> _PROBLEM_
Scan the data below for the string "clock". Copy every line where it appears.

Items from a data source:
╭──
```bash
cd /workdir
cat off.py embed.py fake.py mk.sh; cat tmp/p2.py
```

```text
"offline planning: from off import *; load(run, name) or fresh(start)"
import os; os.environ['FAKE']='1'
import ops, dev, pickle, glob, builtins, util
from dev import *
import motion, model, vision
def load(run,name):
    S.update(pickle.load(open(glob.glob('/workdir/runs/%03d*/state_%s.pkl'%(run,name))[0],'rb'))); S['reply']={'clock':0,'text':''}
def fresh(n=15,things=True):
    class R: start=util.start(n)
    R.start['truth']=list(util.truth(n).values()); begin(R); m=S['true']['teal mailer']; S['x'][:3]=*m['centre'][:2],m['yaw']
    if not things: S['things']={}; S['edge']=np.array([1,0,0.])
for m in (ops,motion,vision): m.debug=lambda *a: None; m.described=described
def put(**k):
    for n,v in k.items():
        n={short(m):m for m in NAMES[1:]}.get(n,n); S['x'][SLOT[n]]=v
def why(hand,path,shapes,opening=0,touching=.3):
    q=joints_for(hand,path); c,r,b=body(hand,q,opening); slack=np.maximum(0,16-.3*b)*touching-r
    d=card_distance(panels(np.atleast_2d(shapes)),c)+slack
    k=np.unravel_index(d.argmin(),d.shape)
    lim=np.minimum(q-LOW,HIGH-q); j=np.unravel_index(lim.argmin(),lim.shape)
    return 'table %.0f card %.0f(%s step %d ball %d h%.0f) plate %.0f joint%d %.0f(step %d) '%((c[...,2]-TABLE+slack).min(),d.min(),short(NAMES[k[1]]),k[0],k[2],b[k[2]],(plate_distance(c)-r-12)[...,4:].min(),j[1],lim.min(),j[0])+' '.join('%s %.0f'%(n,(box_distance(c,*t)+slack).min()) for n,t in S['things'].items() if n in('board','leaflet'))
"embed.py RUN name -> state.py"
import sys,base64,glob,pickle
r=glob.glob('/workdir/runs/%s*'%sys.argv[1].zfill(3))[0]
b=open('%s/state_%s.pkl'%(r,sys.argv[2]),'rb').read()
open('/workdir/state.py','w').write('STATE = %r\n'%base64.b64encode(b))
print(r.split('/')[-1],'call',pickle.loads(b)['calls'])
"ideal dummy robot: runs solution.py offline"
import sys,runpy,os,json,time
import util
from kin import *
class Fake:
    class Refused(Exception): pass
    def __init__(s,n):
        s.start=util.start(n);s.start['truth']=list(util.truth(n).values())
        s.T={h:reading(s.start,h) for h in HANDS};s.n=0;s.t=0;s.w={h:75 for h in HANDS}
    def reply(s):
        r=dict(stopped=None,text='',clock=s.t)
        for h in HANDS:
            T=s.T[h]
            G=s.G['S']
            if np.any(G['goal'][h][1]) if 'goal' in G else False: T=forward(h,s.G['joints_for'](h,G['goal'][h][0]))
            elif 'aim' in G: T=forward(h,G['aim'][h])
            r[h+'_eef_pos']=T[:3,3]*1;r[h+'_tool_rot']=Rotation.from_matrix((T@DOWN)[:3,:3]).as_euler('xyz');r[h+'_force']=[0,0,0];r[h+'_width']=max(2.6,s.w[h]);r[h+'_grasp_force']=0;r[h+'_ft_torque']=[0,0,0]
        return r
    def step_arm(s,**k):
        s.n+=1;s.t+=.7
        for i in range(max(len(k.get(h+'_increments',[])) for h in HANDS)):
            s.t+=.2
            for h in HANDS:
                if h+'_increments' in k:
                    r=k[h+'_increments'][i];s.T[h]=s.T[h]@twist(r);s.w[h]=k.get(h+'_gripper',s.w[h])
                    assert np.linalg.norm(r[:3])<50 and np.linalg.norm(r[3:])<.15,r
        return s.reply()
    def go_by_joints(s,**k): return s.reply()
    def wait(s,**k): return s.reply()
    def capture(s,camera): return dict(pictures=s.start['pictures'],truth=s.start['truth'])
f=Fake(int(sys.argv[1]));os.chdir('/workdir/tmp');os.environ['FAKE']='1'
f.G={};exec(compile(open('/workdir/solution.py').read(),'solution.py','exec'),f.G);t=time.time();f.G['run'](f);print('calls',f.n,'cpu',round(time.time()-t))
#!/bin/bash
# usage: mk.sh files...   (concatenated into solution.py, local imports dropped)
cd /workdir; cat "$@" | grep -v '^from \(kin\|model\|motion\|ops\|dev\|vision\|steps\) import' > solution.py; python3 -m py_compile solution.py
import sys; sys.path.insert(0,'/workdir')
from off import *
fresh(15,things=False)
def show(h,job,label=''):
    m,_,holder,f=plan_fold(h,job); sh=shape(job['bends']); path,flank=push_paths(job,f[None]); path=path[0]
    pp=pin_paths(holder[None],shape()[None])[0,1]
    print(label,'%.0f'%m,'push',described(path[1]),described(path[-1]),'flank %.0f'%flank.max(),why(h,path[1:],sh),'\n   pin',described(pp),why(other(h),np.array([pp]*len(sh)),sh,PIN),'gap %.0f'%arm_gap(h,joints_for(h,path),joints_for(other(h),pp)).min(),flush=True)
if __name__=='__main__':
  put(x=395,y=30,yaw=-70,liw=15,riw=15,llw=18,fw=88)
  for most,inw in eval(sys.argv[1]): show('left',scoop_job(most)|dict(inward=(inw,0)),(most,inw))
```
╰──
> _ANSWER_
    S.update(pickle.load(open(glob.glob('/workdir/runs/%03d*/state_%s.pkl'%(run,name))[0],'rb'))); S['reply']={'clock':0,'text':''}
        r=dict(stopped=None,text='',clock=s.t)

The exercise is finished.